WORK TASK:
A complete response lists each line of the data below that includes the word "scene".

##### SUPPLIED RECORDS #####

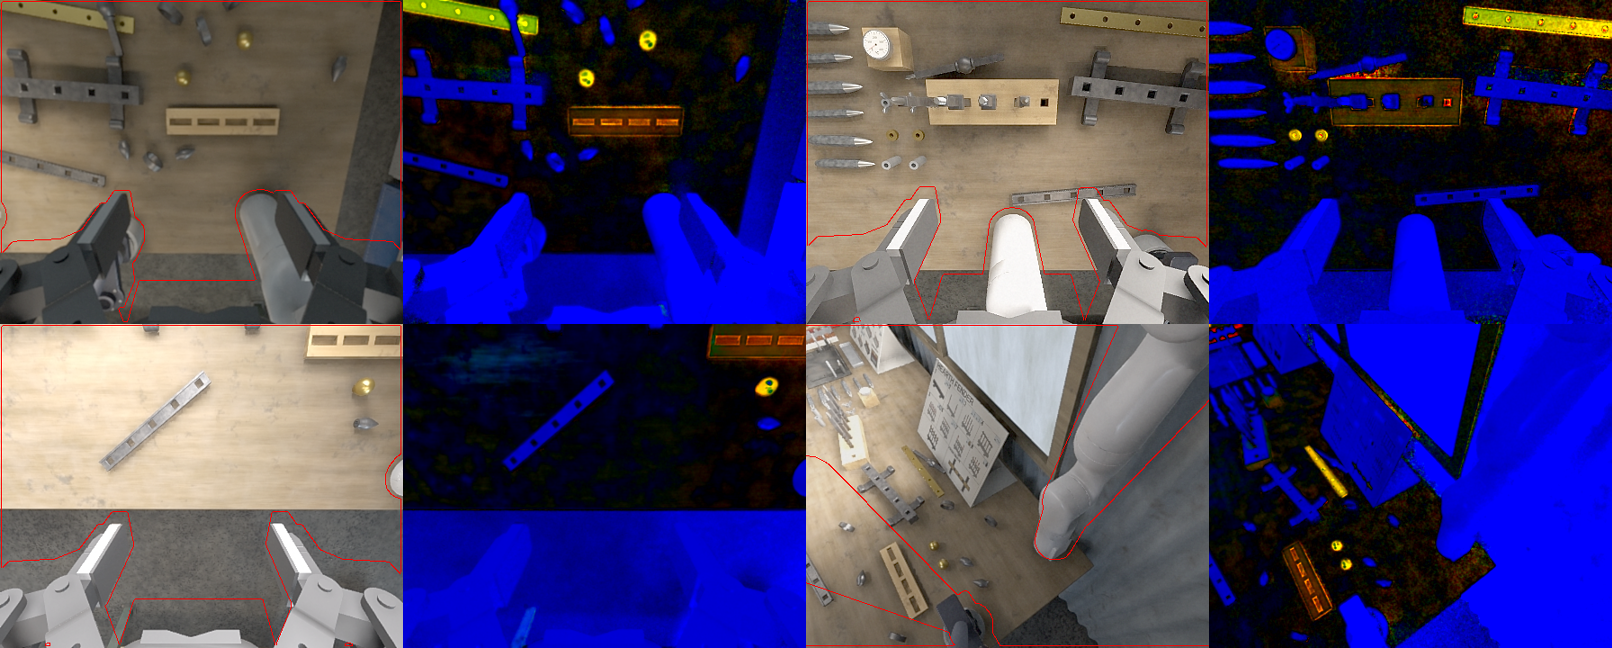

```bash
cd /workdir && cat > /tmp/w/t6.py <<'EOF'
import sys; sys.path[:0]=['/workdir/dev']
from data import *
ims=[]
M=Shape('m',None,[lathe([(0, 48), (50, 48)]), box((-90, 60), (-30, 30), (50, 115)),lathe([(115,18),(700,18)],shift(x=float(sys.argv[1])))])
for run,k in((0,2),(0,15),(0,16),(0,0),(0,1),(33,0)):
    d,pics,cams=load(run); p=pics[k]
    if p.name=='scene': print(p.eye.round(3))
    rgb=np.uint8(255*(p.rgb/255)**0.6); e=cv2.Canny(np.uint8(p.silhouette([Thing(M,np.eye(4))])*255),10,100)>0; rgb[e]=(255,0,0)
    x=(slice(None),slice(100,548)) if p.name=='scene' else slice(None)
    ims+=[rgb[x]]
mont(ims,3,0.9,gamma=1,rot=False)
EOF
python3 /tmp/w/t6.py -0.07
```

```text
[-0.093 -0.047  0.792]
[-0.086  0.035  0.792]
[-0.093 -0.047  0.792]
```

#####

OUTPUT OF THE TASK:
    if p.name=='scene': print(p.eye.round(3))
    x=(slice(None),slice(100,548)) if p.name=='scene' else slice(None)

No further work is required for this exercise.